Corruptocratie, ‘Administration des choses’ et Non – gouvernance.
CAMEROUN :: POINT DE VUE

CAMEROUN :: Corruptocratie, ‘Administration des choses’ et Non – gouvernance. :: CAMEROON

La théorie marxiste avait imaginé un fonctionnement utopique d’un gouvernement qui ne serait pas véritablement dirigé par une personne grâce au concept d’ « administration des choses ». Il s’agissait de l’idée avancée par Saint-Simon et développée par Engels et son ami Marx, selon laquelle, au stade suprême du développement de l’État socialiste, qu’est la dictature du prolétariat (ou État Communiste), on parviendra à une sorte d’auto pilotage de l’État.
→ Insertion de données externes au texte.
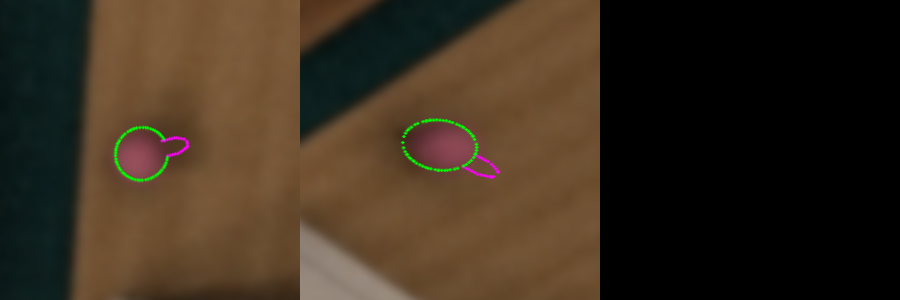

La nature vertueuse de l’État, la maturité de ses institutions politiques seraient telle qu’elles (les institutions) pourraient fonctionner ou s’administrer sans être dirigées ou sans qu’il y ait un chef d’État, ni même un gouvernement véritable. D’après un des exégèses de la pensée marxiste, la révolution socialiste déboucherait sur la prise de possession des moyens de production par les prolétaires, la suppression des classes et l’établissement d’une société de justice, l’État devenant le véritable représentant de la société dans son ensemble. En conséquence, ‘’ les classes et leurs conflits étant supprimés il n’y aurait plus rien à réprimer. L’État comme appareil de répression ou pouvoir d’oppression d’une une classe par une autre disparaitrait (Lapierre, 1956). En quelques mots, l’État appareil ou superstructure de production cèderait la place à une direction rationnelle des opérations de production et, selon la formule célèbre de Saint Simon, « l’administration des choses » remplacerait « le gouvernement des hommes » (ibid).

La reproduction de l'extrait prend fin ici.